Jelisaveta Načić was the first female architect in Serbia, but unfortunately, that doesn’t mean her work was readily embraced from the get-go. She struggled to find gainful employment, but was eventually afforded the respect she deserved. Her finest piece of work is undoubtedly the St. Alexander Nevsky Parish in Dorćol, a fine construction that seems to pop out of nowhere on one of the neighbourhood’s main roads.
There is an undeniable artistic bent to the streets of Dorćol, so it’s no surprise that you’ll find some of the city’s finest vintage shops in this part of town. Whether you’re looking for home accessories or some classic vintage clothing is irrelevant; you’re going to find the items you need in Dorćol. Some of the country’s best fashion designers do their work in the neighbourhood too, further enhancing the artistic trend.

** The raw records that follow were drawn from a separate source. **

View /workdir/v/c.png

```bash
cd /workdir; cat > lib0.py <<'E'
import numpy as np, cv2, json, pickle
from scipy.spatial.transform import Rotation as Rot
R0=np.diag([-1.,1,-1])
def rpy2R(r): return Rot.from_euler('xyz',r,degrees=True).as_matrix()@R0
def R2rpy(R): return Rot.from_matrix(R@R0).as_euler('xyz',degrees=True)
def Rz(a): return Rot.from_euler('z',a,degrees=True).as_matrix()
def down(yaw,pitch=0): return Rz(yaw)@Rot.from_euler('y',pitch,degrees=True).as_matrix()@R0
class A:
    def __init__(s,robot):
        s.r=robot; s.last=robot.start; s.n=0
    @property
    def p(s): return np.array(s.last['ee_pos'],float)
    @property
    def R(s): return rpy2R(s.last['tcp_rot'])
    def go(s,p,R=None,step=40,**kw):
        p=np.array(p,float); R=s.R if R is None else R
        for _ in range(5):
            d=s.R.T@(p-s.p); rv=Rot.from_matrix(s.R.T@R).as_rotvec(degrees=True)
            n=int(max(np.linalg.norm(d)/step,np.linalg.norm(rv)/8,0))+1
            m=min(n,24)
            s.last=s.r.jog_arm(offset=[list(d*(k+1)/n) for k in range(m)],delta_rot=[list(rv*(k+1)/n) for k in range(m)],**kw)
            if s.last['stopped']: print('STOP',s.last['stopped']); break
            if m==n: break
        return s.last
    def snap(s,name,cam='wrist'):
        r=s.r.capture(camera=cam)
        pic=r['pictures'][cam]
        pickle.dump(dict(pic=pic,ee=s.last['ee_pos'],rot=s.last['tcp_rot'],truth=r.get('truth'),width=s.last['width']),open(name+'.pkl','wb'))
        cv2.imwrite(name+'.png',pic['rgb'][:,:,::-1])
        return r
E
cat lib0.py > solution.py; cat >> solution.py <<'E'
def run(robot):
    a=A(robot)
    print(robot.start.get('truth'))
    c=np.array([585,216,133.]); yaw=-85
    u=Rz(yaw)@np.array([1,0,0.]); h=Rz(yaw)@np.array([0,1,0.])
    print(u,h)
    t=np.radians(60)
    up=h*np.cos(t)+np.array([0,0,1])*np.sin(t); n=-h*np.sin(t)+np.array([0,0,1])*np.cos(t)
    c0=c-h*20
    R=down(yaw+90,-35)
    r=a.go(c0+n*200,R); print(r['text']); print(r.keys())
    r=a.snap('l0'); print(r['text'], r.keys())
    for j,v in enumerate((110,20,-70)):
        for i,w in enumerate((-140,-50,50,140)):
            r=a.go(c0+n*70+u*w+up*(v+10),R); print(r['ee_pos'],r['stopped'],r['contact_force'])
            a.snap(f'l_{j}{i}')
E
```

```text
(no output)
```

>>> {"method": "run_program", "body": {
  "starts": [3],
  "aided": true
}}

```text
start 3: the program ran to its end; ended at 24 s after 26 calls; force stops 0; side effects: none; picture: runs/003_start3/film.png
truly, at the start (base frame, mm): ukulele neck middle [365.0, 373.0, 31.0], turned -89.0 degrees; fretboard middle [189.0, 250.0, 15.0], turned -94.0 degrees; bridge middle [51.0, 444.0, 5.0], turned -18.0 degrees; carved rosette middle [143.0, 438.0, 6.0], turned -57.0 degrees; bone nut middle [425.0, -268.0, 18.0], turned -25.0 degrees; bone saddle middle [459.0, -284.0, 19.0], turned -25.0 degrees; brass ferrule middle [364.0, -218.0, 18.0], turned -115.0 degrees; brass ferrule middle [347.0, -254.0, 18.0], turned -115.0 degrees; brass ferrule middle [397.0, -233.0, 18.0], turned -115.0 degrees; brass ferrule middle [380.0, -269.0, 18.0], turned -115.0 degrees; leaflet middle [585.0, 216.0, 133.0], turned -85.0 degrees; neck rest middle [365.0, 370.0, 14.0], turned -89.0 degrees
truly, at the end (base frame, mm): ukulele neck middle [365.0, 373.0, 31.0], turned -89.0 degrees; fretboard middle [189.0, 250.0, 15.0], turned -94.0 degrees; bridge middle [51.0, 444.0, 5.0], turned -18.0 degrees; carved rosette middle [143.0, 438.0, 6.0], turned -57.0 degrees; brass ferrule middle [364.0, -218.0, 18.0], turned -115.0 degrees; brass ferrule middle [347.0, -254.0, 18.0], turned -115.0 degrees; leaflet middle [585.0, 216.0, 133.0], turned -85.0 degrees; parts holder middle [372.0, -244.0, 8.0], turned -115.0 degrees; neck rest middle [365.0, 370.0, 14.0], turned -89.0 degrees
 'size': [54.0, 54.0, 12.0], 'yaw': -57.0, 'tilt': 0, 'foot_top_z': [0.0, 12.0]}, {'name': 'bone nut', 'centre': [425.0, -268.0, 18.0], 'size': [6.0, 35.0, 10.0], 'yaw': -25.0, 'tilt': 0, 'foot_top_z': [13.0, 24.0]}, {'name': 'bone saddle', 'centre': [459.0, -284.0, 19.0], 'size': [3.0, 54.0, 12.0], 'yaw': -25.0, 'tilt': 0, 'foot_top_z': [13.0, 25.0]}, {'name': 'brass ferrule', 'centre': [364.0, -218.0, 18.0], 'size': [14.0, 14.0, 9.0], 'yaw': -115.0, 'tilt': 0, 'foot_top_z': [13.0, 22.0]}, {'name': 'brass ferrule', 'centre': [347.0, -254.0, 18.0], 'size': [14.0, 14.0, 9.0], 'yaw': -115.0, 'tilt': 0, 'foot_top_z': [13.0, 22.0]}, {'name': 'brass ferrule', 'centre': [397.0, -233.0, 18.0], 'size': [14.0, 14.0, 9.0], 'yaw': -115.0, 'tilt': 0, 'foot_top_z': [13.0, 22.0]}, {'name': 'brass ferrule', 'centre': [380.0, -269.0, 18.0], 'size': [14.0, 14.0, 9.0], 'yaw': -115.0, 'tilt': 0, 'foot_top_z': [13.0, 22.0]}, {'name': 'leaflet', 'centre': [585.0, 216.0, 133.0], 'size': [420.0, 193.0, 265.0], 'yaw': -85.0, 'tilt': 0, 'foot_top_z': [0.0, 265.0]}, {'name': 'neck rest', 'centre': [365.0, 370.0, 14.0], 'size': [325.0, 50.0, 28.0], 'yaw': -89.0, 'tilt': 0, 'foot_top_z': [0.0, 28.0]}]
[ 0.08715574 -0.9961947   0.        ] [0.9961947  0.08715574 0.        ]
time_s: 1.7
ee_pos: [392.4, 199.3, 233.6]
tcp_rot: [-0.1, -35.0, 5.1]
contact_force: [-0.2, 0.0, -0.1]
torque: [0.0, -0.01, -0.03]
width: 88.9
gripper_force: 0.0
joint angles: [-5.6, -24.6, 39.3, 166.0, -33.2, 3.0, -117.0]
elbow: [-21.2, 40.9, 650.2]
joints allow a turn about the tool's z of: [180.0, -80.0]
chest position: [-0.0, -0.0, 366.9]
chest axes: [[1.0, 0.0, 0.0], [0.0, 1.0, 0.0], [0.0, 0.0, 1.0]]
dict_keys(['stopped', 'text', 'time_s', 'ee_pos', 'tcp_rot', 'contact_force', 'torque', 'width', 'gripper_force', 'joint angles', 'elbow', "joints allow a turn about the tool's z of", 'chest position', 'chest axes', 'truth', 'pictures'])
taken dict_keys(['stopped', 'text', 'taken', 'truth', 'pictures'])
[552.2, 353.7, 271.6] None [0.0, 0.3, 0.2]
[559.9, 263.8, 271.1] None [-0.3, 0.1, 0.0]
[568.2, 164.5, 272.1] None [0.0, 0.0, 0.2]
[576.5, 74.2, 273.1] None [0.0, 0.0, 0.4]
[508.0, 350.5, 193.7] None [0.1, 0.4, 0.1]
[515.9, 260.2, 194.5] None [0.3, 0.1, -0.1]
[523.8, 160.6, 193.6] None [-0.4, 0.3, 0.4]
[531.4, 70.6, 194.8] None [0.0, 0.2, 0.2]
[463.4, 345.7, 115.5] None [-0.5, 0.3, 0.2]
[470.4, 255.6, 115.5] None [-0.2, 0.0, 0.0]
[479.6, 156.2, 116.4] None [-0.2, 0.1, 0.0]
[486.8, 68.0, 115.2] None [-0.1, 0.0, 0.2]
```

Dorćol functions very much like a typical European old town, but with the added advantage of being a very attractive part of the city to live in. You’ll find many of the city’s best restaurants here, and the variety on offer is impressive. Traditional Serbian cuisine tops the bill, but there are plenty of international options available too. The recommendations are endless, but keep an eye out for Marukoshi (Japanese) and Istok (Vietnamese). If you happen to be drunk, Loki will tick the grease box you so dearly require.
The National Museum of Serbia may be about to reopen (hopefully), but one of its most fascinating wings has survived the 15 year closure of its parent. The Gallery of Frescoes is just around the corner from the mosque, and houses some of the most impressive artwork in the entire country. The monasteries of Serbia are close to the nation’s heart, and the frescoes within are the best example of the spiritual awareness that is so tangible here.